No prefácio, a Correntes cruzadas, de resto,  texto fundamental  para  se ter uma visão  mais ampla  dos temas mais  abordados  pelo autor até com  certa  redundância,  Coutinho  reconhece  que  não  teria   como   fazer crítica literária em rodapé,  ou seja,  sua  atividade crítica a rigor seria  como doutrinador e teórico mesmo  em artigos  de rodapé.

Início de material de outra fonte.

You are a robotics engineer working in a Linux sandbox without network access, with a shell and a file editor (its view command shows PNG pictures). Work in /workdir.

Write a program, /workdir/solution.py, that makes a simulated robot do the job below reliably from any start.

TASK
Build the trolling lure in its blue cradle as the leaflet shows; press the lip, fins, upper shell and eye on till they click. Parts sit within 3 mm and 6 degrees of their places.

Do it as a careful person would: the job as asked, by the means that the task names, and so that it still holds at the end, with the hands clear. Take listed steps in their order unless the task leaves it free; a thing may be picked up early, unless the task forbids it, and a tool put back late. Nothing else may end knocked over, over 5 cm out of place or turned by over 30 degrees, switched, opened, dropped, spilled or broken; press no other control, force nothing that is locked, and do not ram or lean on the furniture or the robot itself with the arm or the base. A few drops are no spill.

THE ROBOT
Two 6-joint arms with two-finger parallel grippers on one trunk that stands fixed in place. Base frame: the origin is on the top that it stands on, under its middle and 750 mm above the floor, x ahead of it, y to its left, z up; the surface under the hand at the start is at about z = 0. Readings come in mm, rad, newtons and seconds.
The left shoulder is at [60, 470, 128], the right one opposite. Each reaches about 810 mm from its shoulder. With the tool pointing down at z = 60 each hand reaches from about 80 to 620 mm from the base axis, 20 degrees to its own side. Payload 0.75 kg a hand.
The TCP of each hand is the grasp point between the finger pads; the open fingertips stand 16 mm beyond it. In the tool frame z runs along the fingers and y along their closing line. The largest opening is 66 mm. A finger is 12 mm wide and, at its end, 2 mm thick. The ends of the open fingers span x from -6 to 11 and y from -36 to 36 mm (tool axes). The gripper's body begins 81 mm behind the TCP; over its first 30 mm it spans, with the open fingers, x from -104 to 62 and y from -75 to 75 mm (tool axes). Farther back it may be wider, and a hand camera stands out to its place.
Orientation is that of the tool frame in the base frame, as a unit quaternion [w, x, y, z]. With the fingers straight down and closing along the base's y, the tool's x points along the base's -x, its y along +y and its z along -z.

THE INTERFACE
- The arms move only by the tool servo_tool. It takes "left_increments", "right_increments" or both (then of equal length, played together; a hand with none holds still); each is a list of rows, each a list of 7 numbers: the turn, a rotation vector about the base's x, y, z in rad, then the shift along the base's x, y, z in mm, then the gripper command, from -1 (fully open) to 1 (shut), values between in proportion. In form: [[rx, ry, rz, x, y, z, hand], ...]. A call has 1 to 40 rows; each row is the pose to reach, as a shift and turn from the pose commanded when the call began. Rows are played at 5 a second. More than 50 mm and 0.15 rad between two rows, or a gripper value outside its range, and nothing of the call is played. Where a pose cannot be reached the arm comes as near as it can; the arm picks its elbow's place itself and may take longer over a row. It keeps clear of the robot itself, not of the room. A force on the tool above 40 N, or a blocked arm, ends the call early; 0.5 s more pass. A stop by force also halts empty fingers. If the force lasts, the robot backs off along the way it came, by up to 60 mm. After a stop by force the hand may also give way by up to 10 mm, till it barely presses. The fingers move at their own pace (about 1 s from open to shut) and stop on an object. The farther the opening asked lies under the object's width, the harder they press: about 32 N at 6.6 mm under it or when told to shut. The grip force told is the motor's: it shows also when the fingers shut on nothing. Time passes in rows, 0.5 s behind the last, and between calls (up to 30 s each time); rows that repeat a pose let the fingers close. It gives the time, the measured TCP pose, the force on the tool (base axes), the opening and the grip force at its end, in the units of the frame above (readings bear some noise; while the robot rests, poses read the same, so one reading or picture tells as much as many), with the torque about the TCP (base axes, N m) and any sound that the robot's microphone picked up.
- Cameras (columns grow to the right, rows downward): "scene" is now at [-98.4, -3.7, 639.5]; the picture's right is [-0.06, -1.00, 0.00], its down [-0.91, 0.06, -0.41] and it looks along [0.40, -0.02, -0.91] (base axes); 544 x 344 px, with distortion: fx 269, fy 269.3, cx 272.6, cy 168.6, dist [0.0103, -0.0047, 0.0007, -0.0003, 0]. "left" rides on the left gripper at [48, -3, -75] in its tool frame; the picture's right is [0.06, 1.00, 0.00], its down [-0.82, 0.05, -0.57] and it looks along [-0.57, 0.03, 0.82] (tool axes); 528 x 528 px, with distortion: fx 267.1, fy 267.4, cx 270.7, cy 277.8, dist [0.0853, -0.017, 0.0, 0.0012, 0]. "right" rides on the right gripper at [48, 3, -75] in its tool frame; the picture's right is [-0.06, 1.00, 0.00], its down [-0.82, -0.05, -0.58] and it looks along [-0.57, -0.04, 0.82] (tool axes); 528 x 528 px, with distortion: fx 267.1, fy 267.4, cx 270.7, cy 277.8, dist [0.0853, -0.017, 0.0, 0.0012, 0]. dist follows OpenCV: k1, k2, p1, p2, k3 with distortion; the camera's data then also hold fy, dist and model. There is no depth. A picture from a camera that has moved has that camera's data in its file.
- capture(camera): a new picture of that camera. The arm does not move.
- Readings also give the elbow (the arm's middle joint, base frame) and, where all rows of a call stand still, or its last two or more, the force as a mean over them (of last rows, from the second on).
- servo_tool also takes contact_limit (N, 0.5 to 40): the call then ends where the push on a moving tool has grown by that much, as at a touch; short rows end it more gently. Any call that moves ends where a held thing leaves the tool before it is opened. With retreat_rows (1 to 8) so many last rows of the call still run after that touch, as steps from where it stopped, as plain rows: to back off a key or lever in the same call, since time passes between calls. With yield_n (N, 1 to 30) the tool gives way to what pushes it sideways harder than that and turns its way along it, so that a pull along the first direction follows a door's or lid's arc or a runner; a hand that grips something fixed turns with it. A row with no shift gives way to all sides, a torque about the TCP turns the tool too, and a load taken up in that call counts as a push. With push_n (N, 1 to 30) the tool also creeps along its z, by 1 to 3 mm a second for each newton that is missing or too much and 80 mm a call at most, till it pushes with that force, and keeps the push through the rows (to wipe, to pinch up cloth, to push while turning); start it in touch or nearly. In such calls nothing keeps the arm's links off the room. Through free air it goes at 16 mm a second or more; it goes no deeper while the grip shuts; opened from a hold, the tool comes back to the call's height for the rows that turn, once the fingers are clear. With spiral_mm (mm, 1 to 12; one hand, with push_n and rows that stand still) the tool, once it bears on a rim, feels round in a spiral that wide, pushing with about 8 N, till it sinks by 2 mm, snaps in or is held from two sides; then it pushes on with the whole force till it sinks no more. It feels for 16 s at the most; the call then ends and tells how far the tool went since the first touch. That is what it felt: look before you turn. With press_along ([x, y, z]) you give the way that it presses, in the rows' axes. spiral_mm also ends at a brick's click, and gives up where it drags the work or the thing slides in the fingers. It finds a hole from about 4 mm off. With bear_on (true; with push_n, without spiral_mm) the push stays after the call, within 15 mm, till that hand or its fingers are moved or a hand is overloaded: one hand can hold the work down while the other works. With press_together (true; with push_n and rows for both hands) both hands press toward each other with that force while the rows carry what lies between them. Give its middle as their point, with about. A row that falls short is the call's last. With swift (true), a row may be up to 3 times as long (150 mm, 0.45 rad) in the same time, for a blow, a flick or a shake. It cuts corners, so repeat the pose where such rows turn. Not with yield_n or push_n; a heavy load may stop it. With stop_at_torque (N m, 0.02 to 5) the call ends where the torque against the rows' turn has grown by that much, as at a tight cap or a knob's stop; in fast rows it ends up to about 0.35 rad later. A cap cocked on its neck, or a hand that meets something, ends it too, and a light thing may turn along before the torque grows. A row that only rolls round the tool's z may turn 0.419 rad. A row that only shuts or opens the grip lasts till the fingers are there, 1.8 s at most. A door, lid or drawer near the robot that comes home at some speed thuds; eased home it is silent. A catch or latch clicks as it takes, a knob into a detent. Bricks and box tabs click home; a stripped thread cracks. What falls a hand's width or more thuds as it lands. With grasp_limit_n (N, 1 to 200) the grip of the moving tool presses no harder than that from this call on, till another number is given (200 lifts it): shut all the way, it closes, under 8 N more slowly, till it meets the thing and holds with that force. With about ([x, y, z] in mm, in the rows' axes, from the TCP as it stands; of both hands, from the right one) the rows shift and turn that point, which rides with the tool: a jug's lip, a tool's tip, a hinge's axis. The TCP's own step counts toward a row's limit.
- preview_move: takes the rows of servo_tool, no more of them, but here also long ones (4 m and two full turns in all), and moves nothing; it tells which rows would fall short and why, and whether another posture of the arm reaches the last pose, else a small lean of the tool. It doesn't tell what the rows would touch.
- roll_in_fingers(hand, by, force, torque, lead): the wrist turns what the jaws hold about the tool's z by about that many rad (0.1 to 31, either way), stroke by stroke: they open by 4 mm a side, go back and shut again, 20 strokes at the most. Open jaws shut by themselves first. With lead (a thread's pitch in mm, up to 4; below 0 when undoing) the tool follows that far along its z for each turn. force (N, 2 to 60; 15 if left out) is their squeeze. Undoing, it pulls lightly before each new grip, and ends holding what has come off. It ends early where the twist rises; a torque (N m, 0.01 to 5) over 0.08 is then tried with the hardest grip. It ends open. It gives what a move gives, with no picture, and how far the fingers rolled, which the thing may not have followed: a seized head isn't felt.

Mas,   militar   na crítica  de rodapé  analisando  livros  aparecidos  do momento  não estaria  na sua  possibilidade e provavelmente pelas razões  pelas quais    entendida o que  seria a práxis crítica nos moldes  de  mudanças,   de renovação,   de  transformação  nos hábitos  de nossos  estudos  literários.

Coutinho  tinha  uma concepção de crítica literária que abrangia não só  os críticos militantes, mas  a cátedra,  a interação  intelectual  entre   acadêmicos,  o ambiente  universitário,  o intercâmbio  entre universidades no país e no  exterior,  terreno  ideal  para a fecundação  de ideias e  projetos,  o livro,  a participação em congressos desde que estes  fossem   realizados  com vistas ao  aprimoramento  dos estudos  de literatura.